Dans le petit nombre d’entreprises qui n’ont pas encore de travailleurs immigrants, la moitié dit que c’est parce qu’aucun d’entre eux n’y a postulé, et un autre tiers, parce que les postes disponibles sont habituellement affichés à l’interne.

« Je ne peux pas dire que cela m’étonne, mais cela me conforte néanmoins dans mon impression que les réticences, qu’on entend exprimées parfois par des employeurs à l’égard des travailleurs immigrants, disparaissent généralement aussitôt qu’on est directement exposé à cette réalité », a commenté mercredi en entretien téléphonique au Devoir le président-directeur général du CPQ, Yves-Thomas Dorval.

Ce dernier a tout de suite précisé que le sondage réalisé en ligne au début du mois d’octobre auprès de seulement une centaine d’entreprises ne peut pas prétendre à la moindre fiabilité scientifique. Il n’y voit pas moins un reflet assez juste de la réalité, du moins celle des membres du CPQ, où la grande entreprise montréalaise est relativement surreprésentée.

Le bonus économique à la diversité

Le sondage fait partie d’une étude plus large sur l’impact de l’immigration économique sur la prospérité québécoise dévoilée mercredi par le CPQ.

On y rappelle entre autres que les immigrants économiques (essentiellement des travailleurs qualifiés, mais aussi des entrepreneurs et des investisseurs) constituent près des deux tiers des quelque 47 000 immigrants reçus en moyenne au Québec chaque année.

On y passe aussi en revue plusieurs recherches scientifiques établissant un lien entre l’immigration et l’innovation, l’entrepreneuriat et les exportations. Des experts parlent d’un « bonus à la diversité » et avancent que la diversité culturelle du personnel et de la direction d’une entreprise la rend plus encline à développer de nouveaux produits et percer de nouveaux marchés.

Pour son étude, le CPQ a aussi sondé des spécialistes en immigration ainsi que des organismes engagés dans le domaine, tels que des sociétés d’État, des associations professionnelles et des banques, pour connaître leur appréciation des principaux programmes gouvernementaux en vigueur dans le domaine.

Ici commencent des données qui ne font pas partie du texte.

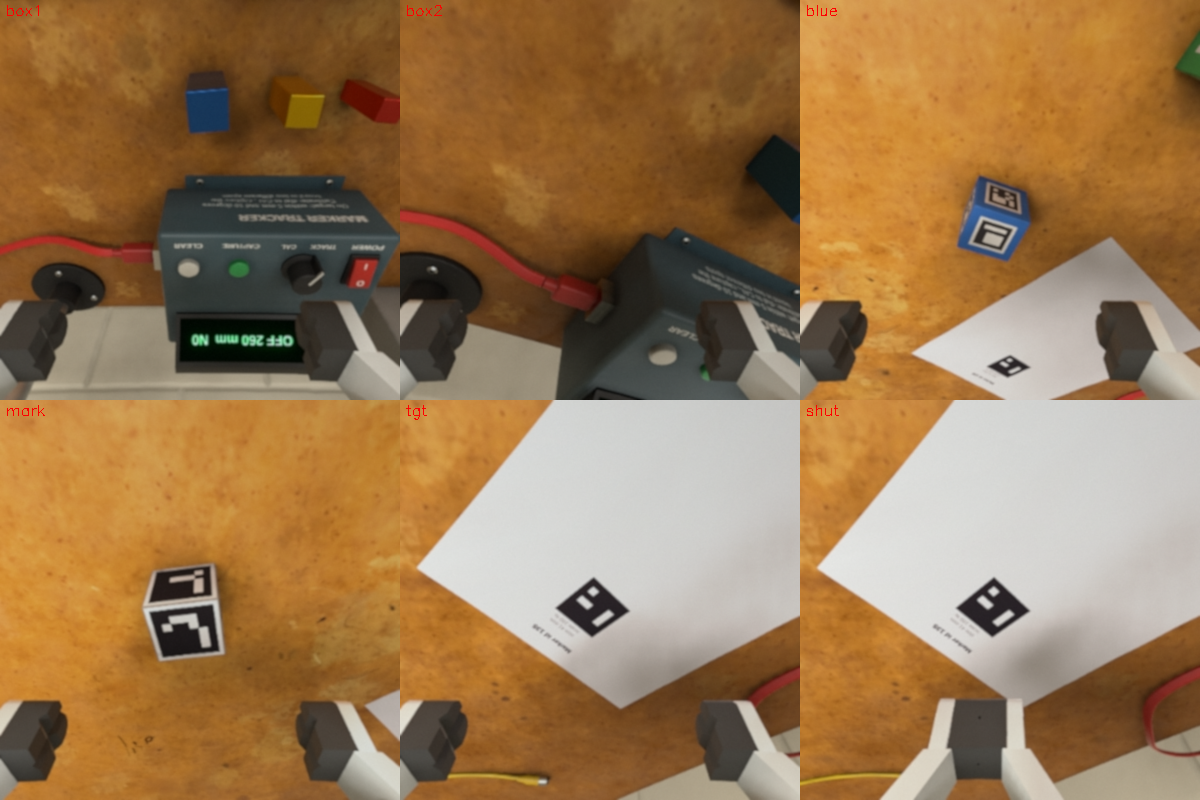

La moyenne de leurs notes est d’à peine 4,6 sur 10 pour le programme à l’intention des travailleurs qualifiés et ne passe même pas le cap de 4 sur 10 en ce qui a trait aux entrepreneurs et aux investisseurs.

Faire mieux

Le CPQ tire de l’exercice une série de recommandations. Pour les travailleurs qualifiés, il en appelle entre autres à une amélioration des processus de reconnaissance des compétences acquises à l’étranger, à la mise en place de stages en entreprise et à une meilleure information des immigrants sur les valeurs et la culture québécoise. On se réjouissait aussi du projet de réforme de la Loi sur l’immigration présenté mercredi par le gouvernement Couillard et visant notamment à assurer un meilleur arrimage entre les immigrants choisis et les besoins des entreprises. « La meilleure façon d’intégrer les nouveaux arrivants est qu’ils se trouvent rapidement un emploi », fait valoir Yves-Thomas Dorval.

Pour les immigrants entrepreneurs et investisseurs, le CPQ recommande une diminution du temps d’attente et de la paperasserie, l’aide d’accompagnateurs aux entrepreneurs qui arrivent de l’étranger et une meilleure coordination entre le ministère de l’Immigration et les autres ministères et organismes à vocation économique.

« L’immigration économique ne peut pas régler tous nos problèmes de rareté de main-d’oeuvre, de productivité… Mais elle fait partie de la solution,conclut son p.-d.g. Est-ce qu’on en maximise actuellement le potentiel ? Non. On doit faire mieux. »

3 commentaires
  • Yves Corbeil - Inscrit 3 décembre 2015 08 h 48

    Avec un diplôme pour Mme Weil et M.Couillard

    Honte à elle et son PM. Avec les mesures de coupures imposés partout par son gouvernement, ne se rends elle pas compte que bientôt les québécois n'auront même plus le diplôme nécessaire pour satisfaire ses désirs, quelle imposent aux réfugiés.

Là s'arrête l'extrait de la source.